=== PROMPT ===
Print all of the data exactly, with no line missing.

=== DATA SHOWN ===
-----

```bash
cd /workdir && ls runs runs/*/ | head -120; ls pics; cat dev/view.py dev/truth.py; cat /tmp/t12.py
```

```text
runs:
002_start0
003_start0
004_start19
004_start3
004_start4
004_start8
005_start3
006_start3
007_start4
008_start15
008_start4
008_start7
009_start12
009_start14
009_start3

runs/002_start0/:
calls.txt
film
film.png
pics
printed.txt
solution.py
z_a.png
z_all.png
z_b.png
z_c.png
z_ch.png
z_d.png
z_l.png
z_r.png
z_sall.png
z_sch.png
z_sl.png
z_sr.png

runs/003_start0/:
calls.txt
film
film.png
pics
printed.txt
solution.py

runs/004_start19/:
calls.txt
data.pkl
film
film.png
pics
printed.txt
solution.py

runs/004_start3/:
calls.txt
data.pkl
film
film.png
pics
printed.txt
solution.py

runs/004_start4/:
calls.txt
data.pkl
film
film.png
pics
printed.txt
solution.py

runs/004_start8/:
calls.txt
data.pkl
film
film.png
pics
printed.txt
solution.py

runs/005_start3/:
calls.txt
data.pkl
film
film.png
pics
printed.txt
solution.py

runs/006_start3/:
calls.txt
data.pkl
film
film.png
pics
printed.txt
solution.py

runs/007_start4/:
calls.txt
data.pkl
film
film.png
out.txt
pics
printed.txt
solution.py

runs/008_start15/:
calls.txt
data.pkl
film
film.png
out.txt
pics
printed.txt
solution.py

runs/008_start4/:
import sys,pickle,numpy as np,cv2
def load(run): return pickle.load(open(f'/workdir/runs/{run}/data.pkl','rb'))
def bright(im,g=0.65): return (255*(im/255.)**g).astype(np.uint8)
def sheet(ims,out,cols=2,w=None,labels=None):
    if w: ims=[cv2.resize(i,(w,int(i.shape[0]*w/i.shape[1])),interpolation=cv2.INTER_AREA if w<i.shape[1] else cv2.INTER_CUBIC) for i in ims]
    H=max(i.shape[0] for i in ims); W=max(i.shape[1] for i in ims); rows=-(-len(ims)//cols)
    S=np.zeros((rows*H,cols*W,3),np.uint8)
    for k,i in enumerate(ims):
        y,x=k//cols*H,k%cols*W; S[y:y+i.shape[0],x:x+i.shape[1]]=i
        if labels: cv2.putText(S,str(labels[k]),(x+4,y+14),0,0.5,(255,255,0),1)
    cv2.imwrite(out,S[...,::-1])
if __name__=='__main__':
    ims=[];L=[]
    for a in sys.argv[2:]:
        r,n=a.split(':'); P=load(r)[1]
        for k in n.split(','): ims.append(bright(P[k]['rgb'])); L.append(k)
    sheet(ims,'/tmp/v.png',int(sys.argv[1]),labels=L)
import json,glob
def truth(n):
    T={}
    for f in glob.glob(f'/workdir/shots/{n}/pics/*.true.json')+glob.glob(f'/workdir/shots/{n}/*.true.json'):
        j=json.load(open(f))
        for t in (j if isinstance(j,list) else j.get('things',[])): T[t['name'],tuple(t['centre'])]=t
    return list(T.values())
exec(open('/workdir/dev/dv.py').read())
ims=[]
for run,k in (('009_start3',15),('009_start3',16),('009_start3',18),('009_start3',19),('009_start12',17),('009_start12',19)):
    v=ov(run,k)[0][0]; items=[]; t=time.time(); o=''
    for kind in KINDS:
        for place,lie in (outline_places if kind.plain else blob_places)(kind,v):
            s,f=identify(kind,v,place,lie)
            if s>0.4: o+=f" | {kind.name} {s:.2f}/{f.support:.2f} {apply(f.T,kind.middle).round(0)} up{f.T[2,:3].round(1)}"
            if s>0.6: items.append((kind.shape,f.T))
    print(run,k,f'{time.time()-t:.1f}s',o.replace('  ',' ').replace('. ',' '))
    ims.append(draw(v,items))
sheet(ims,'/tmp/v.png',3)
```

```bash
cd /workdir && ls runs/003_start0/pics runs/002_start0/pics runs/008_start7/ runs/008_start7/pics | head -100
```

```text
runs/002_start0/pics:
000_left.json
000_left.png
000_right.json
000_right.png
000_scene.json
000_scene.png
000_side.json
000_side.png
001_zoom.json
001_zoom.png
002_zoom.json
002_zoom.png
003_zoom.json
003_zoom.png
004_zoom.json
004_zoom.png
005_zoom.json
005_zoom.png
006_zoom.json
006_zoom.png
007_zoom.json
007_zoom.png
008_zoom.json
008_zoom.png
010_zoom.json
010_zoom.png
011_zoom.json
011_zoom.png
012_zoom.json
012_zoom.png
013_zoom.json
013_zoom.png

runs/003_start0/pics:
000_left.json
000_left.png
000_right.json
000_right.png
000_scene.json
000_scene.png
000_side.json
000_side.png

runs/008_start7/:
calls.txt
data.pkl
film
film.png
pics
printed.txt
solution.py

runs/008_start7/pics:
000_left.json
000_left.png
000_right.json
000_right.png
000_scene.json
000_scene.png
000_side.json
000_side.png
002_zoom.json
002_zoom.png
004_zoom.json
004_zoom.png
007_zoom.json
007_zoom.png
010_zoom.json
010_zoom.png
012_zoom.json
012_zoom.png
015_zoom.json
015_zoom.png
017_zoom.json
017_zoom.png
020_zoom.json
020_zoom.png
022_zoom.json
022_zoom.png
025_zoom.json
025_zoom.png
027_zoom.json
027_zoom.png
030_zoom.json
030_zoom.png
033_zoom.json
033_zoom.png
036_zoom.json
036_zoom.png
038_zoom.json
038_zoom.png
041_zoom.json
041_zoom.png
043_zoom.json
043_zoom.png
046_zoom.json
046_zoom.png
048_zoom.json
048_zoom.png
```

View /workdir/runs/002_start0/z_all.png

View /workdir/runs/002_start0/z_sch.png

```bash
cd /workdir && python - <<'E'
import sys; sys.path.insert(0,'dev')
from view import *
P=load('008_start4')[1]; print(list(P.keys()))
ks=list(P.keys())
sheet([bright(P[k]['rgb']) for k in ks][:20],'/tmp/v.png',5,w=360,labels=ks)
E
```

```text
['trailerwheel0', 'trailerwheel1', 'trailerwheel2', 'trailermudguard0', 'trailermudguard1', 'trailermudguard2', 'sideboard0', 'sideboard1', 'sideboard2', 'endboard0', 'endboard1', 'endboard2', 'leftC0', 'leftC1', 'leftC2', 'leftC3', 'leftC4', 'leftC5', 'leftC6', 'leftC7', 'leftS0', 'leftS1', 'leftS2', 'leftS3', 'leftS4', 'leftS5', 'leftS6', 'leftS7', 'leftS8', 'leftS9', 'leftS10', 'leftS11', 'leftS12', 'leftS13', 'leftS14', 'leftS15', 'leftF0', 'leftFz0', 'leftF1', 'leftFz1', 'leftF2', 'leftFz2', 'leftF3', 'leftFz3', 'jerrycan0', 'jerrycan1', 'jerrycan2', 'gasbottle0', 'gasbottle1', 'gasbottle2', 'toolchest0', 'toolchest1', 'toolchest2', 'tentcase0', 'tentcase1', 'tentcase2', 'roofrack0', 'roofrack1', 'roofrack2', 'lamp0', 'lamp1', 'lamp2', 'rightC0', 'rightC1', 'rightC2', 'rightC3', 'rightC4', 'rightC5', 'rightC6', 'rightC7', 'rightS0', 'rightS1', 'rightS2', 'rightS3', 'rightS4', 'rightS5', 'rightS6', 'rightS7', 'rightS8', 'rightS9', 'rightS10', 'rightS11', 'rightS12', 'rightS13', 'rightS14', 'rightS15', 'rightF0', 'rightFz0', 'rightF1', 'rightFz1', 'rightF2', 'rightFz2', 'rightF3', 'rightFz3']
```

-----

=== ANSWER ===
```bash
cd /workdir && ls runs runs/*/ | head -120; ls pics; cat dev/view.py dev/truth.py; cat /tmp/t12.py
```

```text
runs:
002_start0
003_start0
004_start19
004_start3
004_start4
004_start8
005_start3
006_start3
007_start4
008_start15
008_start4
008_start7
009_start12
009_start14
009_start3

runs/002_start0/:
calls.txt
film
film.png
pics
printed.txt
solution.py
z_a.png
z_all.png
z_b.png
z_c.png
z_ch.png
z_d.png
z_l.png
z_r.png
z_sall.png
z_sch.png
z_sl.png
z_sr.png

runs/003_start0/:
calls.txt
film
film.png
pics
printed.txt
solution.py

runs/004_start19/:
calls.txt
data.pkl
film
film.png
pics
printed.txt
solution.py

runs/004_start3/:
calls.txt
data.pkl
film
film.png
pics
printed.txt
solution.py

runs/004_start4/:
calls.txt
data.pkl
film
film.png
pics
printed.txt
solution.py

runs/004_start8/:
calls.txt
data.pkl
film
film.png
pics
printed.txt
solution.py

runs/005_start3/:
calls.txt
data.pkl
film
film.png
pics
printed.txt
solution.py

runs/006_start3/:
calls.txt
data.pkl
film
film.png
pics
printed.txt
solution.py

runs/007_start4/:
calls.txt
data.pkl
film
film.png
out.txt
pics
printed.txt
solution.py

runs/008_start15/:
calls.txt
data.pkl
film
film.png
out.txt
pics
printed.txt
solution.py

runs/008_start4/:
import sys,pickle,numpy as np,cv2
def load(run): return pickle.load(open(f'/workdir/runs/{run}/data.pkl','rb'))
def bright(im,g=0.65): return (255*(im/255.)**g).astype(np.uint8)
def sheet(ims,out,cols=2,w=None,labels=None):
    if w: ims=[cv2.resize(i,(w,int(i.shape[0]*w/i.shape[1])),interpolation=cv2.INTER_AREA if w<i.shape[1] else cv2.INTER_CUBIC) for i in ims]
    H=max(i.shape[0] for i in ims); W=max(i.shape[1] for i in ims); rows=-(-len(ims)//cols)
    S=np.zeros((rows*H,cols*W,3),np.uint8)
    for k,i in enumerate(ims):
        y,x=k//cols*H,k%cols*W; S[y:y+i.shape[0],x:x+i.shape[1]]=i
        if labels: cv2.putText(S,str(labels[k]),(x+4,y+14),0,0.5,(255,255,0),1)
    cv2.imwrite(out,S[...,::-1])
if __name__=='__main__':
    ims=[];L=[]
    for a in sys.argv[2:]:
        r,n=a.split(':'); P=load(r)[1]
        for k in n.split(','): ims.append(bright(P[k]['rgb'])); L.append(k)
    sheet(ims,'/tmp/v.png',int(sys.argv[1]),labels=L)
import json,glob
def truth(n):
    T={}
    for f in glob.glob(f'/workdir/shots/{n}/pics/*.true.json')+glob.glob(f'/workdir/shots/{n}/*.true.json'):
        j=json.load(open(f))
        for t in (j if isinstance(j,list) else j.get('things',[])): T[t['name'],tuple(t['centre'])]=t
    return list(T.values())
exec(open('/workdir/dev/dv.py').read())
ims=[]
for run,k in (('009_start3',15),('009_start3',16),('009_start3',18),('009_start3',19),('009_start12',17),('009_start12',19)):
    v=ov(run,k)[0][0]; items=[]; t=time.time(); o=''
    for kind in KINDS:
        for place,lie in (outline_places if kind.plain else blob_places)(kind,v):
            s,f=identify(kind,v,place,lie)
            if s>0.4: o+=f" | {kind.name} {s:.2f}/{f.support:.2f} {apply(f.T,kind.middle).round(0)} up{f.T[2,:3].round(1)}"
            if s>0.6: items.append((kind.shape,f.T))
    print(run,k,f'{time.time()-t:.1f}s',o.replace('  ',' ').replace('. ',' '))
    ims.append(draw(v,items))
sheet(ims,'/tmp/v.png',3)
```

```bash
cd /workdir && ls runs/003_start0/pics runs/002_start0/pics runs/008_start7/ runs/008_start7/pics | head -100
```

```text
runs/002_start0/pics:
000_left.json
000_left.png
000_right.json
000_right.png
000_scene.json
000_scene.png
000_side.json
000_side.png
001_zoom.json
001_zoom.png
002_zoom.json
002_zoom.png
003_zoom.json
003_zoom.png
004_zoom.json
004_zoom.png
005_zoom.json
005_zoom.png
006_zoom.json
006_zoom.png
007_zoom.json
007_zoom.png
008_zoom.json
008_zoom.png
010_zoom.json
010_zoom.png
011_zoom.json
011_zoom.png
012_zoom.json
012_zoom.png
013_zoom.json
013_zoom.png

runs/003_start0/pics:
000_left.json
000_left.png
000_right.json
000_right.png
000_scene.json
000_scene.png
000_side.json
000_side.png

runs/008_start7/:
calls.txt
data.pkl
film
film.png
pics
printed.txt
solution.py

runs/008_start7/pics:
000_left.json
000_left.png
000_right.json
000_right.png
000_scene.json
000_scene.png
000_side.json
000_side.png
002_zoom.json
002_zoom.png
004_zoom.json
004_zoom.png
007_zoom.json
007_zoom.png
010_zoom.json
010_zoom.png
012_zoom.json
012_zoom.png
015_zoom.json
015_zoom.png
017_zoom.json
017_zoom.png
020_zoom.json
020_zoom.png
022_zoom.json
022_zoom.png
025_zoom.json
025_zoom.png
027_zoom.json
027_zoom.png
030_zoom.json
030_zoom.png
033_zoom.json
033_zoom.png
036_zoom.json
036_zoom.png
038_zoom.json
038_zoom.png
041_zoom.json
041_zoom.png
043_zoom.json
043_zoom.png
046_zoom.json
046_zoom.png
048_zoom.json
048_zoom.png
```

View /workdir/runs/002_start0/z_all.png

View /workdir/runs/002_start0/z_sch.png

```bash
cd /workdir && python - <<'E'
import sys; sys.path.insert(0,'dev')
from view import *
P=load('008_start4')[1]; print(list(P.keys()))
ks=list(P.keys())
sheet([bright(P[k]['rgb']) for k in ks][:20],'/tmp/v.png',5,w=360,labels=ks)
E
```

```text
['trailerwheel0', 'trailerwheel1', 'trailerwheel2', 'trailermudguard0', 'trailermudguard1', 'trailermudguard2', 'sideboard0', 'sideboard1', 'sideboard2', 'endboard0', 'endboard1', 'endboard2', 'leftC0', 'leftC1', 'leftC2', 'leftC3', 'leftC4', 'leftC5', 'leftC6', 'leftC7', 'leftS0', 'leftS1', 'leftS2', 'leftS3', 'leftS4', 'leftS5', 'leftS6', 'leftS7', 'leftS8', 'leftS9', 'leftS10', 'leftS11', 'leftS12', 'leftS13', 'leftS14', 'leftS15', 'leftF0', 'leftFz0', 'leftF1', 'leftFz1', 'leftF2', 'leftFz2', 'leftF3', 'leftFz3', 'jerrycan0', 'jerrycan1', 'jerrycan2', 'gasbottle0', 'gasbottle1', 'gasbottle2', 'toolchest0', 'toolchest1', 'toolchest2', 'tentcase0', 'tentcase1', 'tentcase2', 'roofrack0', 'roofrack1', 'roofrack2', 'lamp0', 'lamp1', 'lamp2', 'rightC0', 'rightC1', 'rightC2', 'rightC3', 'rightC4', 'rightC5', 'rightC6', 'rightC7', 'rightS0', 'rightS1', 'rightS2', 'rightS3', 'rightS4', 'rightS5', 'rightS6', 'rightS7', 'rightS8', 'rightS9', 'rightS10', 'rightS11', 'rightS12', 'rightS13', 'rightS14', 'rightS15', 'rightF0', 'rightFz0', 'rightF1', 'rightFz1', 'rightF2', 'rightFz2', 'rightF3', 'rightFz3']
```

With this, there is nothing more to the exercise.